Selon Apple, le problème n’est pas de savoir si l’entreprise doit de l’argent mais plutôt de savoir à qui elle doit payer des impôts. Cupertino rappelle que la société est basée aux Etats-Unis et fabrique ses produits en Californie, et qu’elle juge donc légitime de payer la majorité de ses taxes aux Etats-Unis. Les plus observateurs remarqueront dans le communiqué d’Apple les nombreuses fois où la marque manifeste son attachement à l’économie américaine et son désir de rapatrier son trésor de guerre de 252 milliards de dollars sur le sol américain dès que la législation sera assouplie. Des petits compliments qui ont pour but de flatter l’administration Trump dont le projet d’abaisser l’imposition à 20% pourrait être mis en œuvre très prochainement.

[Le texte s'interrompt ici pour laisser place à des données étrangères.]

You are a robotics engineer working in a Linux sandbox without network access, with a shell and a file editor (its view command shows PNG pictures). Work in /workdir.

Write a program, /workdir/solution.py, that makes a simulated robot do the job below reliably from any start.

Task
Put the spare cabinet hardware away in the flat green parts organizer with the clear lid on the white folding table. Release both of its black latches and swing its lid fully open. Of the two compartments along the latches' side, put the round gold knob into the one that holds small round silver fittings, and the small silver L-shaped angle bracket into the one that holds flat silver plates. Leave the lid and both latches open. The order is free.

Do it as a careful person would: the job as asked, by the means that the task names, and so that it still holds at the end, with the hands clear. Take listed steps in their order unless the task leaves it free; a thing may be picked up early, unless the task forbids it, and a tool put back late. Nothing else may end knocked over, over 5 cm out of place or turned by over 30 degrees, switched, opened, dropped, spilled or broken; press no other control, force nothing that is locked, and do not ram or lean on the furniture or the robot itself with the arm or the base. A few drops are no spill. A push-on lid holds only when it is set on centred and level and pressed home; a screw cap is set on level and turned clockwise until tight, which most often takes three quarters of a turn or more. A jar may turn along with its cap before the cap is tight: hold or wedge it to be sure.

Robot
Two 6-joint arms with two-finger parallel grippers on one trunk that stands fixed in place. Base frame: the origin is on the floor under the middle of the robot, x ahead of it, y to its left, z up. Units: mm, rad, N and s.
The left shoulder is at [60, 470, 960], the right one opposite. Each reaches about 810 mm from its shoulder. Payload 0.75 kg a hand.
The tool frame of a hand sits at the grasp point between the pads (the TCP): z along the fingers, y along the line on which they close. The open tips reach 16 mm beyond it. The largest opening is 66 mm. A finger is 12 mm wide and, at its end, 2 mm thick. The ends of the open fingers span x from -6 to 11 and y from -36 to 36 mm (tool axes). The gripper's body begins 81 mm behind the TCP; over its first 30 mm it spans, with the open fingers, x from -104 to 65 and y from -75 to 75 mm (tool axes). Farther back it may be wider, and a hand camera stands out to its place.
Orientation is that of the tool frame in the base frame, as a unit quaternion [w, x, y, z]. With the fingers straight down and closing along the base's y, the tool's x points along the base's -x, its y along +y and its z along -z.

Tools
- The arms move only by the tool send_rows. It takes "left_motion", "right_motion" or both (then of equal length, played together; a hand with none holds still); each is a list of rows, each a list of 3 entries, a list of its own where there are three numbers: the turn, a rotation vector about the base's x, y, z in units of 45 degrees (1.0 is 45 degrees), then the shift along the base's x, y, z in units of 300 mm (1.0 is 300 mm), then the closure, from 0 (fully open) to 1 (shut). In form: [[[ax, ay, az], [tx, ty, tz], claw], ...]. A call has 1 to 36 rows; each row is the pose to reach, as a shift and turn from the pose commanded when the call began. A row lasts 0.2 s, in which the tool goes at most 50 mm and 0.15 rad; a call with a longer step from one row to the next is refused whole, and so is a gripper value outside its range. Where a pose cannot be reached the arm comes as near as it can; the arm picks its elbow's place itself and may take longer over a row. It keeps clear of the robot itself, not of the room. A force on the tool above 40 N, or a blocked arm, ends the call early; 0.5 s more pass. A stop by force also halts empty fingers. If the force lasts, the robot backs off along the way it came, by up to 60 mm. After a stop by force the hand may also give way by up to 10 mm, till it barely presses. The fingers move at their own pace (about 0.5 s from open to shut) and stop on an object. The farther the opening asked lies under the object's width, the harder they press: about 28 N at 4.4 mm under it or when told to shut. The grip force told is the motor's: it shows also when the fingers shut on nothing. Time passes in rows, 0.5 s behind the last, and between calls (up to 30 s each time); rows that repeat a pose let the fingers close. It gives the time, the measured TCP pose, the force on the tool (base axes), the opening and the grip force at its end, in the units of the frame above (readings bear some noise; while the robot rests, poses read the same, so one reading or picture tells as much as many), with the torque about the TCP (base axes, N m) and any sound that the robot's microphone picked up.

Enfin, Apple se défend de l’idée selon laquelle le transfert de ses filiales étrangères à Jersey avait pour but de payer moins d’impôts en Europe. L’entreprise affirme au contraire n’avoir jamais payé autant d’impôts dans des pays comme l’Irlande qu’aujourd’hui. L’entreprise termine en rappelant qu’elle reste favorable à une réforme internationale de l’imposition afin d’empêcher l’actuelle « guerre entre les pays » pour savoir qui doit récupérer l’argent. Une réponse qui ne satisfera pas tout le monde.